Observer article on Jake Fernandez lecture

Author: Selena Ponio

From the Observer article:

Artist and filmmaker Jake Fernandez gave a lecture in the Riley Hall of Art and Design about his artistic journey and current projects Wednesday.

Fernandez was born in Havana, Cuba, and received degrees from the University of Florida and the University of South Florida. He is best known for his durational art — artistic pieces that have implications of work done over time.

Kathryne Robinson | The Observer

“I have worked on things for 10, 20 and 30 years … building on one particular aspect or concept over a long period of time,” Fernandez said.
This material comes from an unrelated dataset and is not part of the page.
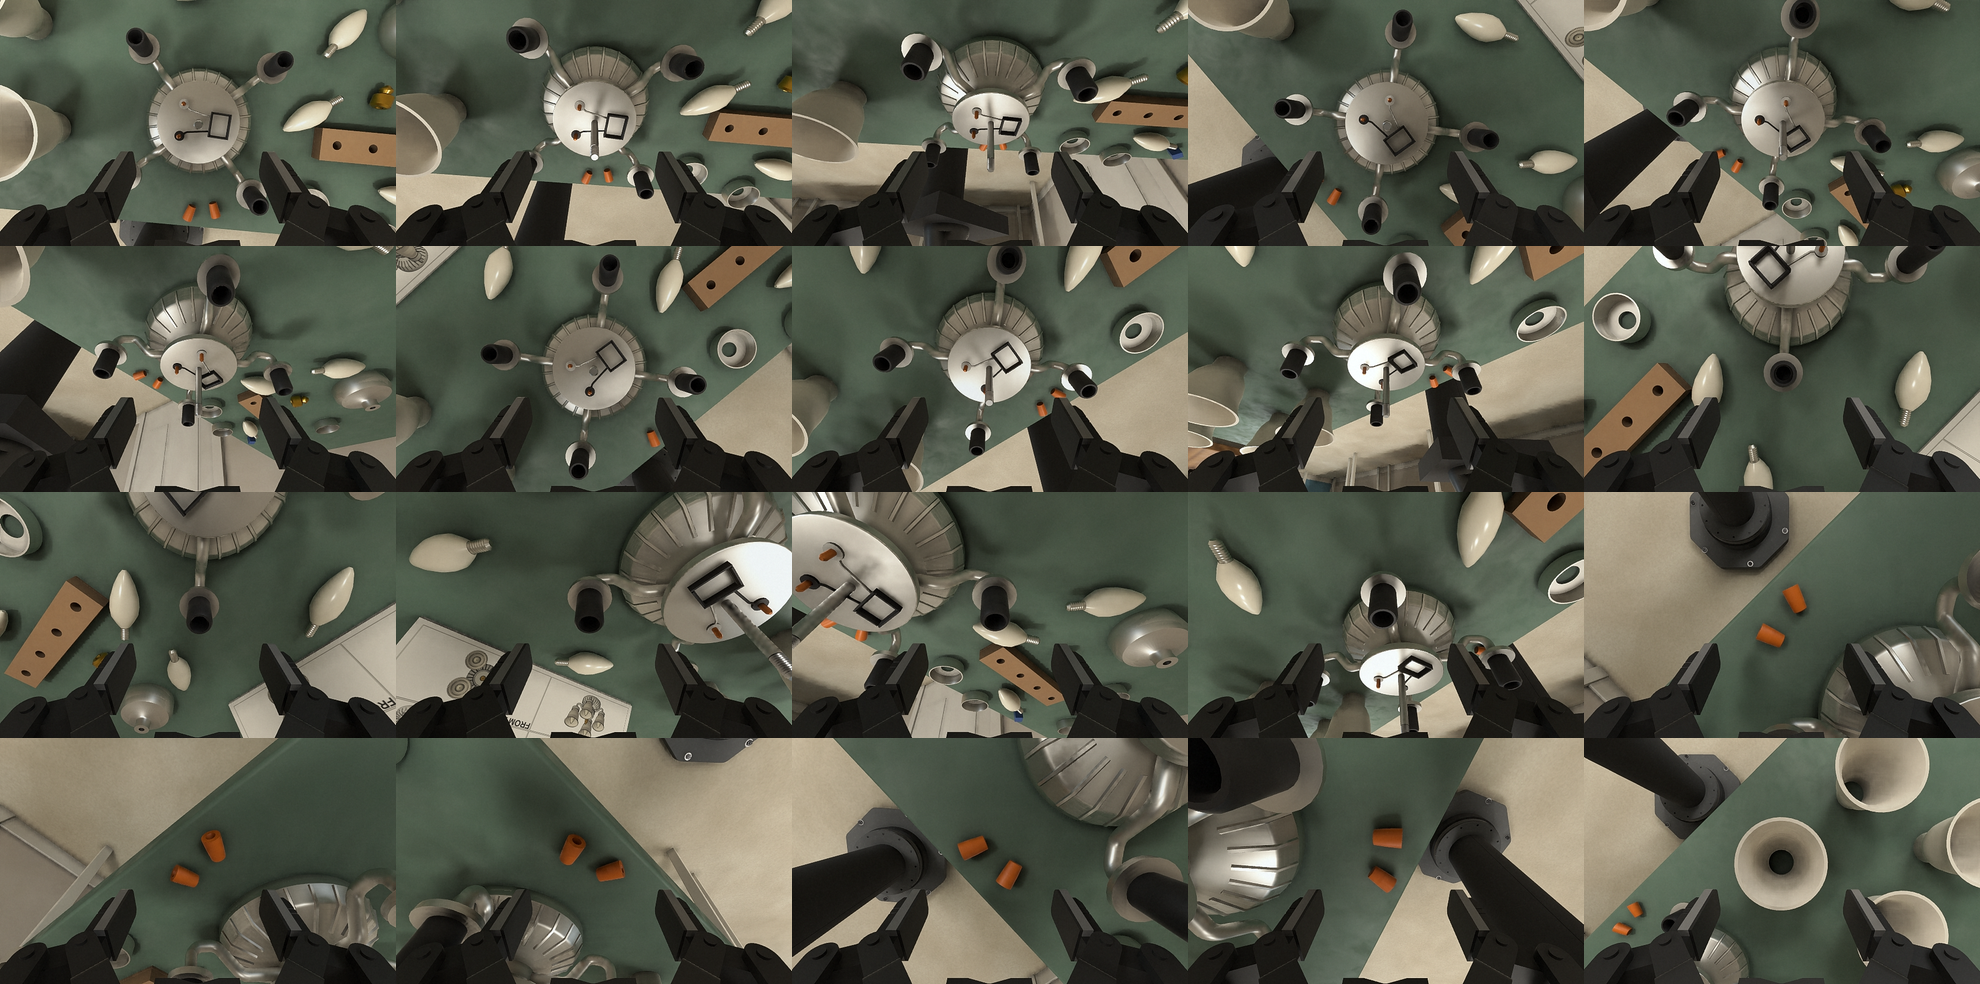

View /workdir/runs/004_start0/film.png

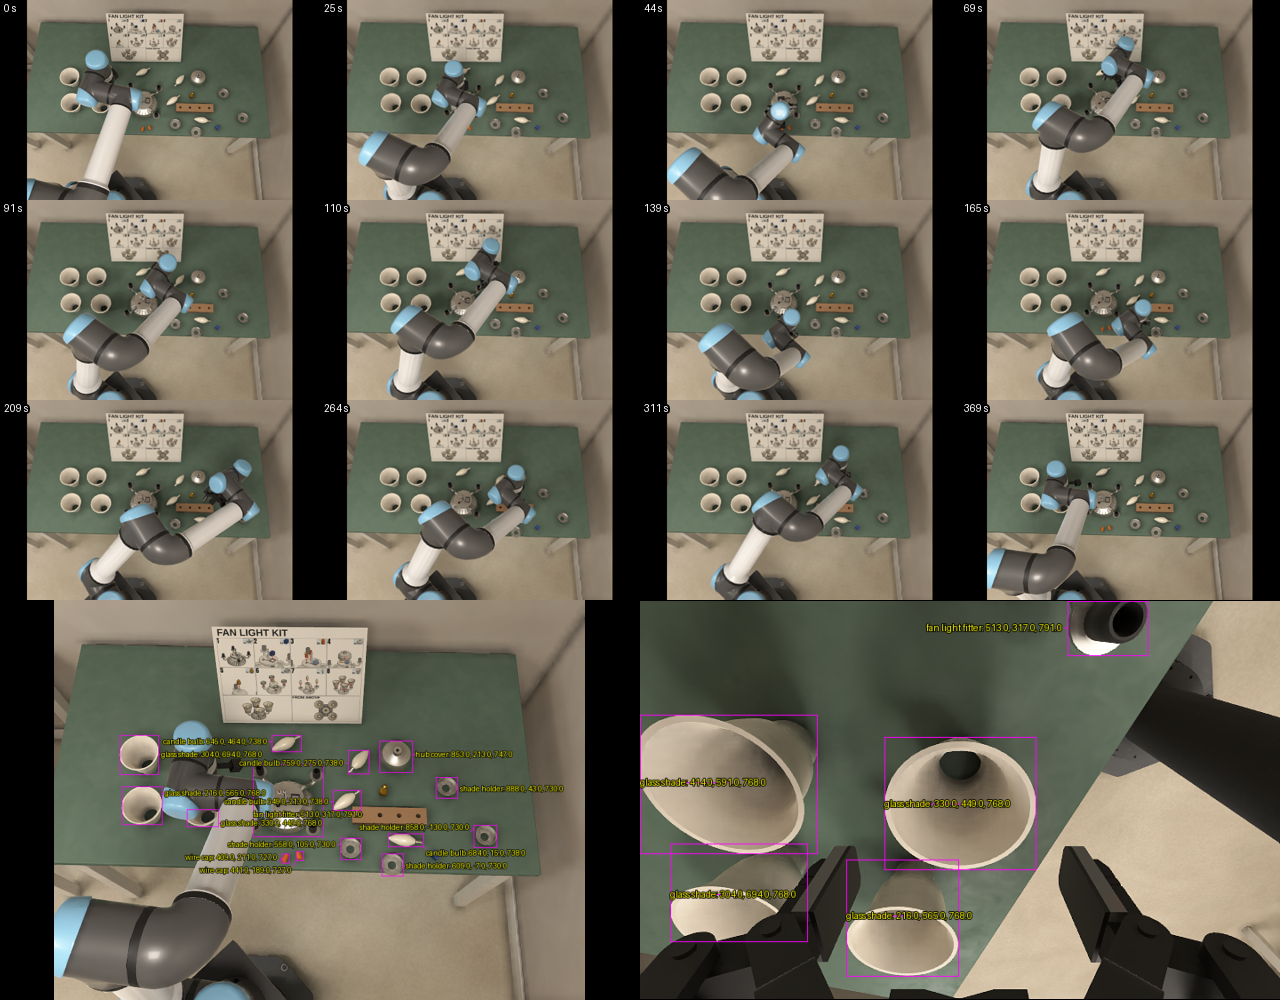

Fernandez talked about how his journey as an artist began in his early childhood and how he became aware of the power of provocation and two-dimensional work at an early age.

“My very first impression of the power of 2-D work was this very small black and white picture of Elvis Presley … in one of the national magazines,” Fernandez said. “It appeared almost animated.”

He said in high school the constant repetition of painting still-life pieces gave him an understanding of technique at a young age. He said it was intuition that led to the realization of his desire to become an artist.

“I don’t know that was something I strived for,” Fernandez said. “There was very little there to encourage me. I just had this feeling that that’s what I should be doing.”

He said musicians and their styles of music had more of an influence on him than artists and painters due to the complexity and understatement of their work.

“I would work in layers, one layer over the other, like [musician] Les Paul used to do with his multi-track recording,” Fernandez said.

During the premature years of his career, Fernandez worked exclusively with texture and black and white. He said he restricted himself to black and white for five years because he believed “color starts to immediately define forms” and he wanted to tackle certain layers individually.

“I decided to strip everything down and start working at one level at a time and try to understand painting,” Fernandez said. “I started working with texture to try and understand how that particular track felt and how it fit with what it was that I wanted to say.”

Fernandez cited “plausible reality” as a recurring theme in his works and showed how most of his pieces displayed images that varied in appearance depending on the distance of the viewer. For example, his Hidden Mandala project conveys a pixilated effect from afar, but can be seen as a composition of squares of laminated wood when examined close-up.

“Your mind is the one that connects those dots … you’ll see it in a very individual way,” Fernandez said. “What you see has a lot to do with individual perception, what you bring to it.”

The artist said many of his pieces involve layers and collages, best seen in his duration art which is a fusion of concepts thought of years ago, and current ideas and perspectives. Remaining loyal to his early discovery of the power of provocation, Fernandez said he drew inspiration from parks in New York City and the Florida landscape to create collages and other forms of visual art.

“I was interested in finding places that were very ordinary,” Fernandez said. “[I wanted to] turn it into something that was visually exciting and not just common.”